Davvero un amore a prima vista quello per Ulassai; in questa storica regione a quasi 800 metri di altitudine, l'aria è frizzante e il panorama impressionante.

Piena di entusiasmo, continuo a salire sempre più su, fino a un piazzale da dove la vista spazia lontano, il Belvedere.

Mi sento in cima a un mondo di antichi totem, una storia geologica che ha avuto origine oltre 570 milioni di anni fa. Spostamenti e collisioni di continenti per milioni di secoli assemblarono quella piccola area che diventerà la Sardegna.
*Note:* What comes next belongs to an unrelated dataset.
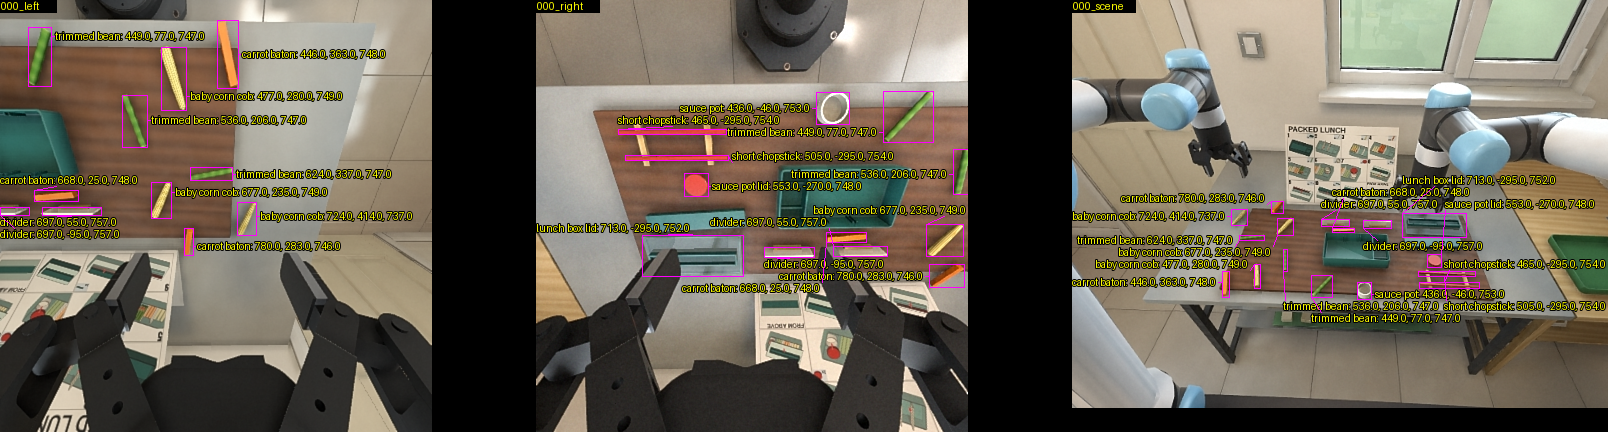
Il magma incandescente si raffreddò lentamente e si formarono i graniti: ora, la storia affascinante di queste rocce è davanti ai miei occhi, carica di emozioni.


Mi accorgo che in un angolo del piazzale inizia un sentiero che si inoltra nel bosco. Una freccia indica il percorso, cammino senza più pensare, annuso l'aria satura di profumi, soprattutto l'odore del muschio umido che ricopre le pietre ed entra nelle narici lasciando un gusto amaro.

Passo dopo passo la mente si libera dai pensieri e si fa più chiara la percezione di essere tra amici, che possono sentire le mie emozioni e parteciparvi. Gli alberi intorno a me sono una folla indaffarata nella loro inarrestabile attività tra cielo e terra e tra di loro, se chiudo gli occhi mi sembra quasi di sentir scorrere sotto i miei piedi lo scambio di nutrienti e carbonio che avviene tra le radici di tutto il bosco. Mi siedo su una roccia, li guardo uno ad uno e li ringrazio di produrre l'ossigeno che serve a noi, inconsapevoli, ingrati Umani, per vivere.

Sono decisa a non ripartire subito come era previsto e anche se non avrò abbastanza tempo per fare i trekking di cui mi hanno parlato con entusiasmo una coppia di ragazzi tedeschi incontrati al bar, voglio comunque cercare un rifugio qui e scoprire di più di questo borgo. Lo trovo in una bella camera con grandi finestre, nell'unico albergo di U lassai, il Su Marmuri.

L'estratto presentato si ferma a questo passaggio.